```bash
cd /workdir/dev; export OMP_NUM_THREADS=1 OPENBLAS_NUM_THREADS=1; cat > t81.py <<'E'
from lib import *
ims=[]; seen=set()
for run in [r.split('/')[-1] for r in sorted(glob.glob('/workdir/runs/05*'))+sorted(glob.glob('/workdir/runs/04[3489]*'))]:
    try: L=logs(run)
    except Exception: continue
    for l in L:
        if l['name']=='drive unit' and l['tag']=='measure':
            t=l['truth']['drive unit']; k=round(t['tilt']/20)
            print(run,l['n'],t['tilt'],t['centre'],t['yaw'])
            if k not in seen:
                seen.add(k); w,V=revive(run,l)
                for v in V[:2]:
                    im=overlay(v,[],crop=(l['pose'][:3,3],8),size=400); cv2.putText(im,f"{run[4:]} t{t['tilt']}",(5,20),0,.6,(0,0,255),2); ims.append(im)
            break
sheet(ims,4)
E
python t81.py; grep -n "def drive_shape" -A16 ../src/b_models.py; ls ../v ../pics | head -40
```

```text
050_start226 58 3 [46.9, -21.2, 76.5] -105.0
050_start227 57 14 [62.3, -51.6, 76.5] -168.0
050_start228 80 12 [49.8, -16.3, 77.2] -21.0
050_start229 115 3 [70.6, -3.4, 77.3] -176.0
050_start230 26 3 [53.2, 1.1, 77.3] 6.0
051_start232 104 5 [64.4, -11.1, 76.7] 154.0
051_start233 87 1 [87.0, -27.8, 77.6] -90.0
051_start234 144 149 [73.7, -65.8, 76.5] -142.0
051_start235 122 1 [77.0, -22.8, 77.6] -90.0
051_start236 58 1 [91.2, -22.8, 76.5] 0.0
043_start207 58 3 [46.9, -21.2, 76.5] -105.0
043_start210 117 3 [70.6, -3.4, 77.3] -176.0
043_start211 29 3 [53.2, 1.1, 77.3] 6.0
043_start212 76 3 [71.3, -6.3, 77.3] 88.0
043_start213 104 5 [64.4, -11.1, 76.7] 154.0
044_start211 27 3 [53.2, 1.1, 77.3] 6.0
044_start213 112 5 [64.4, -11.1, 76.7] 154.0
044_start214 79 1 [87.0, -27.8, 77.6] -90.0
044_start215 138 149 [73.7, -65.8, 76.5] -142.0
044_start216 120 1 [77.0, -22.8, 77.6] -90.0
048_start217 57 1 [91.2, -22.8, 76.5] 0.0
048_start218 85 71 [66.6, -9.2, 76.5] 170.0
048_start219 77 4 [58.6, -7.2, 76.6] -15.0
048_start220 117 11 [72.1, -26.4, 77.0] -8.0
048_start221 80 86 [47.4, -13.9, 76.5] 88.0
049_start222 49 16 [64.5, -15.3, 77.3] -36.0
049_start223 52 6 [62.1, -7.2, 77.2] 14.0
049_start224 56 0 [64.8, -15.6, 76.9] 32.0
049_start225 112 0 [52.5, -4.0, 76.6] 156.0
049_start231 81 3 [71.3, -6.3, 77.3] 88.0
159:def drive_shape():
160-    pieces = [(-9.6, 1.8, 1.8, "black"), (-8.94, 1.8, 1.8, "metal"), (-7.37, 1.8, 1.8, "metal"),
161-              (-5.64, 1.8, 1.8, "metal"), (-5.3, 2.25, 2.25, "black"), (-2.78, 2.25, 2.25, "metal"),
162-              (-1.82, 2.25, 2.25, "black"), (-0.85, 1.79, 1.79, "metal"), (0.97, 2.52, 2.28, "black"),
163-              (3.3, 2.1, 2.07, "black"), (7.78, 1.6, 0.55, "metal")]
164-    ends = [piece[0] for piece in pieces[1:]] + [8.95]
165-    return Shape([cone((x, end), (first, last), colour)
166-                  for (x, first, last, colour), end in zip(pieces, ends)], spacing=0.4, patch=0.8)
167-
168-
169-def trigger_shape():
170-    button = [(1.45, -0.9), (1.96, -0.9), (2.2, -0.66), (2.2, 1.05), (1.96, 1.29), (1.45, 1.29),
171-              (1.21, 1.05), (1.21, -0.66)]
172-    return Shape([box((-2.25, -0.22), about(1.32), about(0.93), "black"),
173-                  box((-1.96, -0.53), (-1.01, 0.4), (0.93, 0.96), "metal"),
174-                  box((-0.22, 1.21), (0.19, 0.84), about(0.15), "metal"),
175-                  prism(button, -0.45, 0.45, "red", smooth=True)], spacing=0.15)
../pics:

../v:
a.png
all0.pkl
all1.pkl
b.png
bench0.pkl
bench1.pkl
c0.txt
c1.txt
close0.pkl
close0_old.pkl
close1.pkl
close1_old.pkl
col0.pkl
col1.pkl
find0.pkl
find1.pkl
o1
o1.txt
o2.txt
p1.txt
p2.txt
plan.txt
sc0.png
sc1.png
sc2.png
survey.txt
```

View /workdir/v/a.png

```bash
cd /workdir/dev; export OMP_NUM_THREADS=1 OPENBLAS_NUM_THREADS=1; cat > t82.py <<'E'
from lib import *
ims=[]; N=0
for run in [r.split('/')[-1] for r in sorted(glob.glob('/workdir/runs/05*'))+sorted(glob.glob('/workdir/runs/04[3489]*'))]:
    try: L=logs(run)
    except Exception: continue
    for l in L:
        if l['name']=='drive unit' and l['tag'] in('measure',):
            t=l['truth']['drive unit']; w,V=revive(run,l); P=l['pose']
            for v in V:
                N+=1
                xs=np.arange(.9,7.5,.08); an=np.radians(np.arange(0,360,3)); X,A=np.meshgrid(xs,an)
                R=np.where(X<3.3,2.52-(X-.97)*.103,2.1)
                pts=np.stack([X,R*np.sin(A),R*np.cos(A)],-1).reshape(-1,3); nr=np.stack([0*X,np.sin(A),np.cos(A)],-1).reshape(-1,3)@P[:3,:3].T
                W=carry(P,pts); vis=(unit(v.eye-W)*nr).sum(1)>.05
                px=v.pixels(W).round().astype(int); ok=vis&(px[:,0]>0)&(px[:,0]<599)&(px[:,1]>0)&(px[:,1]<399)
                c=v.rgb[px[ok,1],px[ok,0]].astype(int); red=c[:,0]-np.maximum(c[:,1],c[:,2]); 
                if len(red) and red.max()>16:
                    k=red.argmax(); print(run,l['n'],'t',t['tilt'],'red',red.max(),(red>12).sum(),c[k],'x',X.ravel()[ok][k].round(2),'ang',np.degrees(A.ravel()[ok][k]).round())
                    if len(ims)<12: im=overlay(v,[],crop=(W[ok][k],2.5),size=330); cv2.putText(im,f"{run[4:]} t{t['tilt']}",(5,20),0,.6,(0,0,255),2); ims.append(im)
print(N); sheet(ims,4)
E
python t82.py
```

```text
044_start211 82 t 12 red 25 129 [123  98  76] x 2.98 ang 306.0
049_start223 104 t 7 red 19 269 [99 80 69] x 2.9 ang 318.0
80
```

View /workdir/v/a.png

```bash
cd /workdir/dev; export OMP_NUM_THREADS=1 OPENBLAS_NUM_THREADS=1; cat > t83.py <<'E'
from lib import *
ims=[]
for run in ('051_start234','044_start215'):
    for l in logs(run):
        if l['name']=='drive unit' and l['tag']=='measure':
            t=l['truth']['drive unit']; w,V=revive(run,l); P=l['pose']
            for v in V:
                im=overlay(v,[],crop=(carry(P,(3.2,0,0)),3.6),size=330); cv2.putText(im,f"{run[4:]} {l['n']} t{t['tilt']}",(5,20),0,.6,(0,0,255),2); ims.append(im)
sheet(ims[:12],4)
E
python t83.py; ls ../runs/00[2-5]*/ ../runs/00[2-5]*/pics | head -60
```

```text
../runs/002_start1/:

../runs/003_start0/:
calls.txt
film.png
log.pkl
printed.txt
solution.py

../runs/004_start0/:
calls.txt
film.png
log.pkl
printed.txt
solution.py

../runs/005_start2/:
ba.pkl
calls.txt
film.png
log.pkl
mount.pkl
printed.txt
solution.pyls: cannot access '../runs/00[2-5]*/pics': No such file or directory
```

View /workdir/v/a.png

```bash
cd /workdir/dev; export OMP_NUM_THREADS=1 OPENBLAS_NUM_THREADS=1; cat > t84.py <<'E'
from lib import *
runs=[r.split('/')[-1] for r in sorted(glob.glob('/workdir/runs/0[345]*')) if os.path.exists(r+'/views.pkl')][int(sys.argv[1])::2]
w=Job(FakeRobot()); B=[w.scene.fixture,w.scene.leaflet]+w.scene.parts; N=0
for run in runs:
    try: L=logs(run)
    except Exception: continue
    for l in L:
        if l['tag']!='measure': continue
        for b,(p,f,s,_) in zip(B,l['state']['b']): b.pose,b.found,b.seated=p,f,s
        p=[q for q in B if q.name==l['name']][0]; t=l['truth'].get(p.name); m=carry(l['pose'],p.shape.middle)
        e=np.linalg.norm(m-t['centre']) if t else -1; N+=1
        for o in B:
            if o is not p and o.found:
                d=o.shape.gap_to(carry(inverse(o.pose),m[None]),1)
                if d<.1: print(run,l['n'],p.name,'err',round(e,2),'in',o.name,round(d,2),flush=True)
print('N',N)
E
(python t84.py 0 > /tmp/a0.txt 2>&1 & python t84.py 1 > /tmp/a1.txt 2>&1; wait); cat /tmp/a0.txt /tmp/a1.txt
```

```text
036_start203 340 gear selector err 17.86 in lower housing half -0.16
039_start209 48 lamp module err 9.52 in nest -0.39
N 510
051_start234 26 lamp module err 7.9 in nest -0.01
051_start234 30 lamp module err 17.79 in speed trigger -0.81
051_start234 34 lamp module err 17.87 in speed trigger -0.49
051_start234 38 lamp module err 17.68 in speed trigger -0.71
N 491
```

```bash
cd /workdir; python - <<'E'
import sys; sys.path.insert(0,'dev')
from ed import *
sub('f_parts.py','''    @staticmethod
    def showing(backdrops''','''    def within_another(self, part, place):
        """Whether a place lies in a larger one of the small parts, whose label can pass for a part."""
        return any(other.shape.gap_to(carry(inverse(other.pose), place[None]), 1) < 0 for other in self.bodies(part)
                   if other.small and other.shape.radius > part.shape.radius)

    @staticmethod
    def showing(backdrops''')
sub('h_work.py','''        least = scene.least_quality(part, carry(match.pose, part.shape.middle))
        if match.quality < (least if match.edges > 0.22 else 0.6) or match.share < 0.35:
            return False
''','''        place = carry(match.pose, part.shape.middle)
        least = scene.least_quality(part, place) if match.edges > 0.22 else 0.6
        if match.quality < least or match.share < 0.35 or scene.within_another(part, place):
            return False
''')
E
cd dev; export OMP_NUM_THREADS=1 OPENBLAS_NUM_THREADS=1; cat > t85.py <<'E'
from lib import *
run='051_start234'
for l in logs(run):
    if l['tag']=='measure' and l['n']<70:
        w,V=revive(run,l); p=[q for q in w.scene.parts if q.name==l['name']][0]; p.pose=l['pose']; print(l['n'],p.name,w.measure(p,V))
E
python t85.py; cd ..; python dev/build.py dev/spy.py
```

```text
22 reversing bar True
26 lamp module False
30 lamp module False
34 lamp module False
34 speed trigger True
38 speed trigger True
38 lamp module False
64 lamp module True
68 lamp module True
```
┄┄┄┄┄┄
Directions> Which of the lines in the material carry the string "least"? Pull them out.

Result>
sub('h_work.py','''        least = scene.least_quality(part, carry(match.pose, part.shape.middle))
        if match.quality < (least if match.edges > 0.22 else 0.6) or match.share < 0.35:
        least = scene.least_quality(part, place) if match.edges > 0.22 else 0.6
        if match.quality < least or match.share < 0.35 or scene.within_another(part, place):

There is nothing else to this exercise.